Butte: the boys from Allihies dug this
Butte: the boys from Allihies dug this

It’s an exaggeration, of course, to say there was absolutely no blind mass migration.  In the hopeless years of the Famine and after, plenty of people fled, desperate to be anywhere but Ireland. And there have always been a few brave or reckless souls willing to throw themselves across the Atlantic just to see what happens.

But mass emigration, then as now,  was almost always part of the accumulation of tens of thousands of individual and family decisions. Identifying and unravelling those decisions can bridge centuries and oceans and re-knit extended families. And the painstaking micro-study of migration clusters is the way to do that.

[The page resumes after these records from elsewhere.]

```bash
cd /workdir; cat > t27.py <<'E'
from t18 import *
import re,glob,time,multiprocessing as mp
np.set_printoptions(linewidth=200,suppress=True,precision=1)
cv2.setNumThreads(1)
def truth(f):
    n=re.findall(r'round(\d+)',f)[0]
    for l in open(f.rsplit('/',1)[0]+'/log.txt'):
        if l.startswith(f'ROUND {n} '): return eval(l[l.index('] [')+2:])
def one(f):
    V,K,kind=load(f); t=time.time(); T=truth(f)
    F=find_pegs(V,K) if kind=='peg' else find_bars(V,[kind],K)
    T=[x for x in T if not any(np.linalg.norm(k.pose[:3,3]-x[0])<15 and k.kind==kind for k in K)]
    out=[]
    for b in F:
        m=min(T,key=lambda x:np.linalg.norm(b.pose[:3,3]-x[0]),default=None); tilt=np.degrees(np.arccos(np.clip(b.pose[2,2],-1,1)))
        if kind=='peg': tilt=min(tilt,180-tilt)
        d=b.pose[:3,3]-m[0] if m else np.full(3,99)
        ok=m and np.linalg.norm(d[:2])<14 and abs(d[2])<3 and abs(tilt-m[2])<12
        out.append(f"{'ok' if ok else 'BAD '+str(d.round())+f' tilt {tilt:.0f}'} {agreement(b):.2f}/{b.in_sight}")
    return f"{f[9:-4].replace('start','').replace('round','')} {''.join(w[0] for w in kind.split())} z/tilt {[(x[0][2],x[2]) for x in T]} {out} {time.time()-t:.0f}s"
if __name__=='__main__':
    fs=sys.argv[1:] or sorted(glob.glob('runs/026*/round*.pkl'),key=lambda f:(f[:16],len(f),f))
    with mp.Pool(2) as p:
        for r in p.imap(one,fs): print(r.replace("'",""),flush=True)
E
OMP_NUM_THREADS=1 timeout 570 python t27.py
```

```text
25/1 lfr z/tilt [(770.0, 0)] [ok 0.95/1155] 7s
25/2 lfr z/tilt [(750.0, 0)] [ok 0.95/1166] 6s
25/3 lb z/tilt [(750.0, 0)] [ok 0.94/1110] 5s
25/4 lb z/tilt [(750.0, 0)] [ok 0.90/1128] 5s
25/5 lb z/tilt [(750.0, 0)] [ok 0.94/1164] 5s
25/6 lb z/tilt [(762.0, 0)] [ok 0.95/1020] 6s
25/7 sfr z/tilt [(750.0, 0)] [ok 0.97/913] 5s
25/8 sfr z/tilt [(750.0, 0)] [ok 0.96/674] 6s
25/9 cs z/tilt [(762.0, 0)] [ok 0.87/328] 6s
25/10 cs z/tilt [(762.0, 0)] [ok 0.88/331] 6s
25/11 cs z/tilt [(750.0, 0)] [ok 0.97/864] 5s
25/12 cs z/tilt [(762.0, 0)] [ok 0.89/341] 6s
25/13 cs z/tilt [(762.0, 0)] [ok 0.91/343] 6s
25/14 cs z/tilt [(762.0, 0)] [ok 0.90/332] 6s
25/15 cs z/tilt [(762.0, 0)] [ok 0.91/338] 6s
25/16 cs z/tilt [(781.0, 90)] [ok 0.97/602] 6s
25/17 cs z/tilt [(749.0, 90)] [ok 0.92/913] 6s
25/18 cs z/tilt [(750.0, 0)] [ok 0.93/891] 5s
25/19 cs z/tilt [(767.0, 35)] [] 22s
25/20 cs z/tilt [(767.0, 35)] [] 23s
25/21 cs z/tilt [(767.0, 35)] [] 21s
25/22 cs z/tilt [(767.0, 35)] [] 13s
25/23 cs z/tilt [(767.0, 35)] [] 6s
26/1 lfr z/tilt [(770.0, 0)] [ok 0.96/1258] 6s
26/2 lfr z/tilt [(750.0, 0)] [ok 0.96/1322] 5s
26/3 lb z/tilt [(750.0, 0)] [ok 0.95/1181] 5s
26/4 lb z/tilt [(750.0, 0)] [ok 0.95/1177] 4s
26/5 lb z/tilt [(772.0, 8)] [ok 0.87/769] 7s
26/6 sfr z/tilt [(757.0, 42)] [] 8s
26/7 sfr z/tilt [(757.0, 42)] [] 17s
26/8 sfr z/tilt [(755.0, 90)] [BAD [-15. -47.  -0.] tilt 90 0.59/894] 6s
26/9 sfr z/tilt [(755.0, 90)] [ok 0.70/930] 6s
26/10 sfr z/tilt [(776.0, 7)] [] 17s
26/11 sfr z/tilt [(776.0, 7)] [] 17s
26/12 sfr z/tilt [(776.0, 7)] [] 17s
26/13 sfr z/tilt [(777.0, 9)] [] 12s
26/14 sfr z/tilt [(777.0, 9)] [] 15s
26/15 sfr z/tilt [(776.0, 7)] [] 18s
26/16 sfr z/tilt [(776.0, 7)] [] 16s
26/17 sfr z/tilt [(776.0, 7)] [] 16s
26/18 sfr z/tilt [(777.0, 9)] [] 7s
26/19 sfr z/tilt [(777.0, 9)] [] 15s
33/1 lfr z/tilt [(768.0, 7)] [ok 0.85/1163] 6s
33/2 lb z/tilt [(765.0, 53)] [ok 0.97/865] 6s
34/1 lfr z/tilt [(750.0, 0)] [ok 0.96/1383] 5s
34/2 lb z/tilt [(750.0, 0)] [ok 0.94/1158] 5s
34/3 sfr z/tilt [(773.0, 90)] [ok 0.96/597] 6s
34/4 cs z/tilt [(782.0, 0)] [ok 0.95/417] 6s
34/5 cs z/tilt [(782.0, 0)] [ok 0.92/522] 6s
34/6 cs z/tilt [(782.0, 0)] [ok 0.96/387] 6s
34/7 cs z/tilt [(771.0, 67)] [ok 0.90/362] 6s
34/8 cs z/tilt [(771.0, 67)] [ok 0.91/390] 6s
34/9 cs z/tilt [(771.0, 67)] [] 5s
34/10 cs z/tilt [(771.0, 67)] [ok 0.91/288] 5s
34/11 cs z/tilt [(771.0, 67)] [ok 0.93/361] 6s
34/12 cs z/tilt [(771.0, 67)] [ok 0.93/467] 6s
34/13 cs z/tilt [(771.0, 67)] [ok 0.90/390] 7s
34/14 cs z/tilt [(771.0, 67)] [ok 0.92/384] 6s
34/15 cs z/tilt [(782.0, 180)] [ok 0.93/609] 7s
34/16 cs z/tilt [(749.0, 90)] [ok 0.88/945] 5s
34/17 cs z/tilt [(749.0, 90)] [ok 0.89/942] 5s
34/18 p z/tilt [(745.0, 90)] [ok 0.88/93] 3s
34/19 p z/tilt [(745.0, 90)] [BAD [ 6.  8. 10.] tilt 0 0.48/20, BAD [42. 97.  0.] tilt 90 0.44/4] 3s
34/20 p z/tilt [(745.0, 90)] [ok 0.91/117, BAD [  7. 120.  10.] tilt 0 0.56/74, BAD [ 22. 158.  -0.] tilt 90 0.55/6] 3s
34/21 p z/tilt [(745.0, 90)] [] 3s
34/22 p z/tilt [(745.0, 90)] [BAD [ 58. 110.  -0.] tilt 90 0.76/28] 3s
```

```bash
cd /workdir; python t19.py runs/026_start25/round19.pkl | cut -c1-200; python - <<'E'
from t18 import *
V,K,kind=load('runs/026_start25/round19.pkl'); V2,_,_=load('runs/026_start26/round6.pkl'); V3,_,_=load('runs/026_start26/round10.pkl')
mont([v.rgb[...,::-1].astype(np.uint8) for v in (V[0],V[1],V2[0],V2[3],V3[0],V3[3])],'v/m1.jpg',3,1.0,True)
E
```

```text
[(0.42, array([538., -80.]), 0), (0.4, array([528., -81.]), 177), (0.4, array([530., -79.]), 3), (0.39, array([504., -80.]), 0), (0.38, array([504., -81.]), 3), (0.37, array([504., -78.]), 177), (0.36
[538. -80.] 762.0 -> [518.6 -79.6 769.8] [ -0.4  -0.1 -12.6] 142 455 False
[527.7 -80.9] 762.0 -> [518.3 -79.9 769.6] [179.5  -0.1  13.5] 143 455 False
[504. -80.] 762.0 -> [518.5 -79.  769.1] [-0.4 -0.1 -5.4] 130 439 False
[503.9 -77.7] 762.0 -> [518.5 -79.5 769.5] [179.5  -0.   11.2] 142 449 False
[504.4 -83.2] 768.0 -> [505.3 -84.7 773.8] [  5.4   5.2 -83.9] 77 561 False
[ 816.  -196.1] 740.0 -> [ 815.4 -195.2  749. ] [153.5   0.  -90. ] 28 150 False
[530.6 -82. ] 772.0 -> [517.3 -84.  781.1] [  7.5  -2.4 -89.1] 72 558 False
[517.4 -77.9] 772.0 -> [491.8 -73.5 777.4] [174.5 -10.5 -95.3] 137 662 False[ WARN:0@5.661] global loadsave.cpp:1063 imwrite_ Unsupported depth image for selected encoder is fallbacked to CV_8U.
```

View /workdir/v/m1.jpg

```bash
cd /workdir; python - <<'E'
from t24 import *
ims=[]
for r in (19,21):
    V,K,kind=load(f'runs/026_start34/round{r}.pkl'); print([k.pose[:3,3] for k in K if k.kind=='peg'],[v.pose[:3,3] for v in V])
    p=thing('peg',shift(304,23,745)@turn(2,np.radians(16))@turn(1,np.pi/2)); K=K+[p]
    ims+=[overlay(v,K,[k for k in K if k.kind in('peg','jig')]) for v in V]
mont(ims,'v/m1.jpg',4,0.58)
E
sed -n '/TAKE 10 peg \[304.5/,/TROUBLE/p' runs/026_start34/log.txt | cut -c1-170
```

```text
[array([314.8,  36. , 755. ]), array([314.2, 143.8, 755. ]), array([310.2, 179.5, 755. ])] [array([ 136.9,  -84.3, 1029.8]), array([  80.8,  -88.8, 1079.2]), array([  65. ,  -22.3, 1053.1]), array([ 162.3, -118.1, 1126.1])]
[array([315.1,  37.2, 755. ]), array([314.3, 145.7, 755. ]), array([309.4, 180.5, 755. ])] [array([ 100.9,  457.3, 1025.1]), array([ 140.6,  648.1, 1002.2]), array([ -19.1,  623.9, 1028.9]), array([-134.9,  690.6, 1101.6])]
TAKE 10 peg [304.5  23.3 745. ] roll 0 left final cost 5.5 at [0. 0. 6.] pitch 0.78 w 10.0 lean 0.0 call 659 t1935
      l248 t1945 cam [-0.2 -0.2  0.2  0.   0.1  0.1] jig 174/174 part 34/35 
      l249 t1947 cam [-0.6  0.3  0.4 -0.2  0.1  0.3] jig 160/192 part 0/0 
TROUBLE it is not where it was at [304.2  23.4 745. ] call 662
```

There are some excellent individual works – Bruce Elliott’s Irish Migrants in the Canadas, A New Approach, (2nd ed. McGill-Queen’s University Press 2002), which details 775 Protestant smallholder families who migrated from North Tipperary to the Ottawa Valley, is the founder of the genre and still a shining example. Peter Murphy’s Together in Exile (New Brunswick, 1990), a superb reconstruction of migration from Carlingford to Saint John, New Brunswick, is not far behind.

As far as I’m aware, though, no central guide exists to the clustering of Irish migrant origins and destinations. Genealogical anecdotes certainly abound, with dozens of unlikely pairings: Abbeydorney to Westbury;

KIlskeery
KIlskeery

Kilskeery to Charlestown, Mass.; Dungarvan to Yonkers. But there is nothing systematic. Ireland Reaching Out has begun a series of migration stories, but there’s a long way to go.

In any case, if you want to have a go for your own locality, there are now some excellent online tools.

The wonderful Steve Morse (stevemorse.org) allows precise reconstruction of Ellis Island origins and destinations – have a look at bit.ly/1tYA0Cq for the 2000 people from Athlone who passed through between 1892 and 1924.

For the mid-19th century, the Boston Pilot “Missing Friends” ads (infowanted.bc.edu) supply even more circumstantial detail.

And the Irish Emigration Database at www.dippam.ac.uk/ied/ is another excellent resource, even if heavily weighted towards Ulster.

The reason for bringing all this up is two upcoming conferences that I’ll be performing speaking at. The first is a free conference run by Galway County Council’s indefatigable Heritage Officer, Marie Mannion. Entitled ‘Emigration and Our Galway County Diaspora’, it takes place in the unique setting of the Clarenbridge Oyster Festival Marquee next Thursday September 8th. More information here.

The second conference is ‘The Diaspora of the Wild Atlantic Way’, organised by the Clare Roots Society and taking place  in Treacy’s West County Hotel in Ennis over two full days, September 23rd and 24th. (Brochure here)

As ever, the Society is punching well above its weight, bidding to make this the pre-eminent genealogical conference in Ireland, bringing in heavyweight international speakers and applying its usual dedication and attention to detail.

I’m certainly looking forward to it.